Je suis assez partagée. Aux municipales, même si la tête de liste joue un rôle important, on désigne toute une équipe. Mais si des primaires sont organisées, j’y participerai évidemment en m’assurant qu’elles se feront dans la transparence la plus totale…

Vous n’avez pas confiance dans votre fédération ?
Si, mais des éléments de biais peuvent intervenir plus facilement que lors d’une élection nationale.
Des électeurs de droite, par exemple, peuvent décider de choisir le candidat socialiste aux élections locales…

La machine à perdre risque-t-elle de se mettre en place dans une ville où pourtant les chances de la gauche sont ouvertes ?
Lors du lancement des « Ateliers de 2014 », début octobre, la salle municipale de 100 personnes s’est avérée trop petite. Nous avons dû nous rapatrier à la salle des fêtes et ses 250 places. Tout cela alors que l’échéance est dans deux ans ! Les attentes et la dynamique sont là.
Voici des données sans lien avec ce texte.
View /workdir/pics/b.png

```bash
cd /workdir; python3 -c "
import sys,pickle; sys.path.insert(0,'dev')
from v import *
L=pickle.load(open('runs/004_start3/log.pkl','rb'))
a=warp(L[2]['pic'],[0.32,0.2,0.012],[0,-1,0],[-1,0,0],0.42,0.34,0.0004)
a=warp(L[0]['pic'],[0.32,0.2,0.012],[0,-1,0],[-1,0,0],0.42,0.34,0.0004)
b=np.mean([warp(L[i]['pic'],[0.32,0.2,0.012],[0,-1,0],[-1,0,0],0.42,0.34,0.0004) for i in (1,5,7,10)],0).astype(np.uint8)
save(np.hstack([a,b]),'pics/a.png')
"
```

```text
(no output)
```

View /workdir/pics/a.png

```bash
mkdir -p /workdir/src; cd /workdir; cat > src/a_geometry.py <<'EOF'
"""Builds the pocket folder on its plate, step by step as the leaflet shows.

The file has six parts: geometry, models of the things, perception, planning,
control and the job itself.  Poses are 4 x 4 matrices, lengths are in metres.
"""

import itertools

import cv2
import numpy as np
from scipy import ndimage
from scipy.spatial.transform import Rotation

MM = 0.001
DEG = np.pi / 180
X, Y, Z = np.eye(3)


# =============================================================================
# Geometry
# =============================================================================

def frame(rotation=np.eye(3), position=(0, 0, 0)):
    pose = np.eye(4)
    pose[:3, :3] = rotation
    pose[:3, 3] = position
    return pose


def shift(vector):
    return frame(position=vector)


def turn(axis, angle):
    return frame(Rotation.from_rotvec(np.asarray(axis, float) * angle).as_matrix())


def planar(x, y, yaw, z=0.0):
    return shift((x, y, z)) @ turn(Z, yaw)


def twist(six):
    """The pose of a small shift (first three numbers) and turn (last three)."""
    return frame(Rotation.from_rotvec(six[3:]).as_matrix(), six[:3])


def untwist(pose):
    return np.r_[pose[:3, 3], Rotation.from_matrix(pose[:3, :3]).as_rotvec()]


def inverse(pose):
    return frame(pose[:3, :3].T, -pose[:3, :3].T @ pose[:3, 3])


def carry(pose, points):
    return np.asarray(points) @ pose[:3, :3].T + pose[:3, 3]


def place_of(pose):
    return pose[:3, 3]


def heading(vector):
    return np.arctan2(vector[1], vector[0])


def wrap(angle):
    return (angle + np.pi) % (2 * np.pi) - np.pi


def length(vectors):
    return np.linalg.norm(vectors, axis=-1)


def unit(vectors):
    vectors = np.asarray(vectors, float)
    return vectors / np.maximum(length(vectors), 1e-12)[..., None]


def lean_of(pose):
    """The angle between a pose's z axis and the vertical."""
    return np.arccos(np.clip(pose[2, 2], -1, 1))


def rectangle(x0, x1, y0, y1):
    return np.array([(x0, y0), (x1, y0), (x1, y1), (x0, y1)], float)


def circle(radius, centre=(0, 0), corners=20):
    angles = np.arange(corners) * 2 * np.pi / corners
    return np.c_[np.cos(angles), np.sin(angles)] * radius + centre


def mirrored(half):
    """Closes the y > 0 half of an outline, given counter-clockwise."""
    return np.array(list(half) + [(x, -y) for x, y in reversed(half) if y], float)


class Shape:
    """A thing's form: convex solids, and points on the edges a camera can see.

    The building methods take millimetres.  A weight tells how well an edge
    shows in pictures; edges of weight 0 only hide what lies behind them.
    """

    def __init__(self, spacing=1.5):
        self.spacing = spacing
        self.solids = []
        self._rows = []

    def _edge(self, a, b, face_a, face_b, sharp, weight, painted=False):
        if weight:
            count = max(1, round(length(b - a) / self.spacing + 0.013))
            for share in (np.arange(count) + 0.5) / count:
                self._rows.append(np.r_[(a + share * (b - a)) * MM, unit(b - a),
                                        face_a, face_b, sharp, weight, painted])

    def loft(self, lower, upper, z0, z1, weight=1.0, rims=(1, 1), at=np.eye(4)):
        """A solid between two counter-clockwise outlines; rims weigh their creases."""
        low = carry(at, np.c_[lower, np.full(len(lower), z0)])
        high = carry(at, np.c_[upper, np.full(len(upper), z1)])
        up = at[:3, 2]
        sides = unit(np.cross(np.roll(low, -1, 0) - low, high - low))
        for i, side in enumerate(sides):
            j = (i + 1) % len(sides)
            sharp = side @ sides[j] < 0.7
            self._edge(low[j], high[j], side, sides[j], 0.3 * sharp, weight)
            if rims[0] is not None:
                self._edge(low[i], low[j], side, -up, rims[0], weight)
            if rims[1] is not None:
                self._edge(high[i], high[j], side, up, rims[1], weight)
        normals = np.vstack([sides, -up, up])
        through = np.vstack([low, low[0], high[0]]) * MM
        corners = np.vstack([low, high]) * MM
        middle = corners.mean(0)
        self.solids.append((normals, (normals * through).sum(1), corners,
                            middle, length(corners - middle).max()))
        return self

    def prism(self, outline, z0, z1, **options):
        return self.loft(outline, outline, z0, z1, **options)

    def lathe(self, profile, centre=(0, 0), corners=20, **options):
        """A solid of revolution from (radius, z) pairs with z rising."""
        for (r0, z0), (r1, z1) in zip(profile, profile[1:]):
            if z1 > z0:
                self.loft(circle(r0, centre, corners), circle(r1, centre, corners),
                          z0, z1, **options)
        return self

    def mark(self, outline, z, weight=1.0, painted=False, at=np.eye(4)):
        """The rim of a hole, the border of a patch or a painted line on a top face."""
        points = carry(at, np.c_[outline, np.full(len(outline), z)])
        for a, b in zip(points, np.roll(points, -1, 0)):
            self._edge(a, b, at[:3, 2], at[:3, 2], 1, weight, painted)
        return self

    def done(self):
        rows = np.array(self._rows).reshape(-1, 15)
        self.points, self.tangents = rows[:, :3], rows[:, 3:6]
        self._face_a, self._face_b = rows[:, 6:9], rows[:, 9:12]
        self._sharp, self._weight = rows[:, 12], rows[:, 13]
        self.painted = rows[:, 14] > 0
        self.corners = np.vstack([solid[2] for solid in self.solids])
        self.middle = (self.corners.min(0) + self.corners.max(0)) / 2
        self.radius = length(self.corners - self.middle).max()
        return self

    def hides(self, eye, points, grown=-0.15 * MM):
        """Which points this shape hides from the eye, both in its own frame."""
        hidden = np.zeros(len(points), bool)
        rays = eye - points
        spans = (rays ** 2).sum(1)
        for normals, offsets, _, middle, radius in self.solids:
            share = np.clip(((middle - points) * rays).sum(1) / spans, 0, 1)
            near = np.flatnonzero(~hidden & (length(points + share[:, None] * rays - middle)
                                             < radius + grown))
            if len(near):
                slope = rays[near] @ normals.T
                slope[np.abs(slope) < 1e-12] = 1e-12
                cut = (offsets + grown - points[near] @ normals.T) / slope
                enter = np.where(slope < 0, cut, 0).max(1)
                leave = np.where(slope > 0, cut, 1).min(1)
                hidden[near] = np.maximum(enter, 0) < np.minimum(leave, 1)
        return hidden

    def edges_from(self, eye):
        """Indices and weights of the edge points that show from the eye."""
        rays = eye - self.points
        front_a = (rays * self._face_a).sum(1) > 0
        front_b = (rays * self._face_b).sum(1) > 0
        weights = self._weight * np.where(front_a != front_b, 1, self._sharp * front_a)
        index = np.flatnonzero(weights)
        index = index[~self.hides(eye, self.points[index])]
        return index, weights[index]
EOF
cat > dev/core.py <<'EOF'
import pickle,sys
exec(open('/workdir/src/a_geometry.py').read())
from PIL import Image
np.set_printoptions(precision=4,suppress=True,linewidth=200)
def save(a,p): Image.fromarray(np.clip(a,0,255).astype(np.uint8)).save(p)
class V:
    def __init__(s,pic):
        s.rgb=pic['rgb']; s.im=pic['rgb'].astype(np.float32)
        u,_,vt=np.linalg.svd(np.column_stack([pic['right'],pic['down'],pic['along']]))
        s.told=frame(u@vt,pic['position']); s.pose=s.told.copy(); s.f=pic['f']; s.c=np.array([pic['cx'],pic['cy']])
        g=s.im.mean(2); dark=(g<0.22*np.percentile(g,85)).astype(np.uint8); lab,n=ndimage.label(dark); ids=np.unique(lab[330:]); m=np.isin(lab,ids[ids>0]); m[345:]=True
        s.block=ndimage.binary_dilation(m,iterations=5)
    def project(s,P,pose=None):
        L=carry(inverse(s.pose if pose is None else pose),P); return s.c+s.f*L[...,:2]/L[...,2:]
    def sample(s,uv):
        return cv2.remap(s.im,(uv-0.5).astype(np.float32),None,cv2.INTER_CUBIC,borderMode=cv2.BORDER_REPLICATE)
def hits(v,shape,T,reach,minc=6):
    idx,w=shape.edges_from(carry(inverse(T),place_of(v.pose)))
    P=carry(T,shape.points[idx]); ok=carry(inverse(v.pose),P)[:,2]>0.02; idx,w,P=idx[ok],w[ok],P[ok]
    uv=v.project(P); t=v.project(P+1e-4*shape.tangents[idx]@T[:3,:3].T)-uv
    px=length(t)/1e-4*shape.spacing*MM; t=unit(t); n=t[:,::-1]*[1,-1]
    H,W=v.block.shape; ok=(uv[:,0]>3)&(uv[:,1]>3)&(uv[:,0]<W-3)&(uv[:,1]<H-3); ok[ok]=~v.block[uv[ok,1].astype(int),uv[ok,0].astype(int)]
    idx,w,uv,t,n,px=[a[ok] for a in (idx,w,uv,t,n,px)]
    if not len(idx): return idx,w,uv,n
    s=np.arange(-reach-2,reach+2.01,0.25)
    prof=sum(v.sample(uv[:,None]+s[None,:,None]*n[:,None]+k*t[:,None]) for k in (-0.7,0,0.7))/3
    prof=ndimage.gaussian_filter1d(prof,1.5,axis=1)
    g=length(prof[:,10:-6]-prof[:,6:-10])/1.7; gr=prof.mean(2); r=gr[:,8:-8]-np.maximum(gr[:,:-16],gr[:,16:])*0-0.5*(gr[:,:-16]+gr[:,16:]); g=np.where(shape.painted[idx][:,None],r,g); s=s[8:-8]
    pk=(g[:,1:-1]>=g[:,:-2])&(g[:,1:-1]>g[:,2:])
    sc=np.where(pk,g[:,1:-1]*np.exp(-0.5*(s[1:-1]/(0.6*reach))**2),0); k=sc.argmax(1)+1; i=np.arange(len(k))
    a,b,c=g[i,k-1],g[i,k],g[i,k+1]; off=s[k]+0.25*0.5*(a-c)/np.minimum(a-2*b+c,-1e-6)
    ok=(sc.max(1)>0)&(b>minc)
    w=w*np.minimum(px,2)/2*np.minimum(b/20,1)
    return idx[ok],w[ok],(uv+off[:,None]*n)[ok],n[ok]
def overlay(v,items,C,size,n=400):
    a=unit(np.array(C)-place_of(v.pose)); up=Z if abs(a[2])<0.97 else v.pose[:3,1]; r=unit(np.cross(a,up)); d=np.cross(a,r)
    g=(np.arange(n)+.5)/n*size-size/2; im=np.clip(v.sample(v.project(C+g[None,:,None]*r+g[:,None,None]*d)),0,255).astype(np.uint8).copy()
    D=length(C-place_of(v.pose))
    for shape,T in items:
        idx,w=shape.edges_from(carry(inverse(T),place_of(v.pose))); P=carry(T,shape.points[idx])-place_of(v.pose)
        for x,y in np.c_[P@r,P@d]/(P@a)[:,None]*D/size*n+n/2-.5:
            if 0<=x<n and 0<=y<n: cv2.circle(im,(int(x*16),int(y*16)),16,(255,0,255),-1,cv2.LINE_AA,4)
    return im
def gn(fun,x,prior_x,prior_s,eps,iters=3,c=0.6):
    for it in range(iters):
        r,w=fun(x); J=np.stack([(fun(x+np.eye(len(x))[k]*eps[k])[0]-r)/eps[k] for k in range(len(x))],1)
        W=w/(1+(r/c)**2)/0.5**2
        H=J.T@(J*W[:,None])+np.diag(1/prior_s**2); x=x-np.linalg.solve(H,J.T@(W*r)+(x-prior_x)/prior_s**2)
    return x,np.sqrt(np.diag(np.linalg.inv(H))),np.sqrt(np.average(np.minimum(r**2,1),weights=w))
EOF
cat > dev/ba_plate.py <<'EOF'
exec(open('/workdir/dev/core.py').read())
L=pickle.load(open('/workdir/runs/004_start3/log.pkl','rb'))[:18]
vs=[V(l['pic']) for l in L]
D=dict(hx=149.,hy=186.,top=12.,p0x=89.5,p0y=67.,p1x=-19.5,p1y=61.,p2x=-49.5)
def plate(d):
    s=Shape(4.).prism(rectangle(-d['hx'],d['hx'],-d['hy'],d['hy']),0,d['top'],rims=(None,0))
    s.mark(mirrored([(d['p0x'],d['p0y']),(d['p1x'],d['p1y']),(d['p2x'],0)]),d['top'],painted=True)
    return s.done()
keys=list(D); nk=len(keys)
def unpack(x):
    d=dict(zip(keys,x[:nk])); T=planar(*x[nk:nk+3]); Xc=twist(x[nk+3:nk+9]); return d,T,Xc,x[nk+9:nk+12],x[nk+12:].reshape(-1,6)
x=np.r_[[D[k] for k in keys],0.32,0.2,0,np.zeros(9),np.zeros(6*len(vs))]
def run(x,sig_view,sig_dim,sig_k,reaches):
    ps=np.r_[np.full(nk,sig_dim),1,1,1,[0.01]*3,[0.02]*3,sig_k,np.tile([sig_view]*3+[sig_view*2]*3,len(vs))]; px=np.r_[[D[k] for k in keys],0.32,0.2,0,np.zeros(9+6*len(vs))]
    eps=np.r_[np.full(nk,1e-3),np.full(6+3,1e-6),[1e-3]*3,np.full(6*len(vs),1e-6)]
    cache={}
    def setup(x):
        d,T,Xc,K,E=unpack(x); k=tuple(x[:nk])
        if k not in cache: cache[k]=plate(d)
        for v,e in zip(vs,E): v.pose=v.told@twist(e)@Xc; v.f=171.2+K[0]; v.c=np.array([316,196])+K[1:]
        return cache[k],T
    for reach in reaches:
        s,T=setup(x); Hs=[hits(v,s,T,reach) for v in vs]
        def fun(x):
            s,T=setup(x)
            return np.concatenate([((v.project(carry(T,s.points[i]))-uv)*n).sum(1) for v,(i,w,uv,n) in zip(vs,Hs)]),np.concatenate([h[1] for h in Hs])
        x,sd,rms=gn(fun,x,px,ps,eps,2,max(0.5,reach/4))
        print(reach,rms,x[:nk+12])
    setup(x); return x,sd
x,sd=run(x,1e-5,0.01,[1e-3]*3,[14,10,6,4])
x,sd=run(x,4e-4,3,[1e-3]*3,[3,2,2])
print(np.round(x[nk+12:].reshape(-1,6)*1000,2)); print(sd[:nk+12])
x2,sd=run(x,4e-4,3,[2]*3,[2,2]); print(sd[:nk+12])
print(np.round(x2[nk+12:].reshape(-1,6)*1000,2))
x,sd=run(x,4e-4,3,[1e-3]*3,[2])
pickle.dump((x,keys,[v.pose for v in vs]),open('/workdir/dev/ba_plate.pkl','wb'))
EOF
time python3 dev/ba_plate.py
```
Certains de vos « amis » disent que vous êtes une très bonne technicienne mais que vous n’avez jamais été élue sur votre nom, que vous n’aimez pas aller au contact…
Ces gens ne me connaissent pas bien. Je suis une des rares élues à avoir conservé son emploi. Je garde les pieds dans la réalité professionnelle. Je suis enseignante à l’Université d’Avignon. Tous les mardis et mercredis, je rencontre de jeunes étudiants, des collègues. Dans le quartier où j’habite à Avignon, les gens me connaissent. Je les croise à la boulangerie…

Quelles qualités pensez-vous avoir pour devenir maire ?
Le prochain maire doit avoir la conviction que le changement est aussi possible à Avignon pour qu’elle ne soit plus une belle endormie. Il faut redonner de la fierté aux Avignonnais sans oublier de répondre à leurs préoccupations les plus quotidiennes : résoudre aussi bien les problèmes de poubelles non ramassées qu’offrir une vision pour notre ville.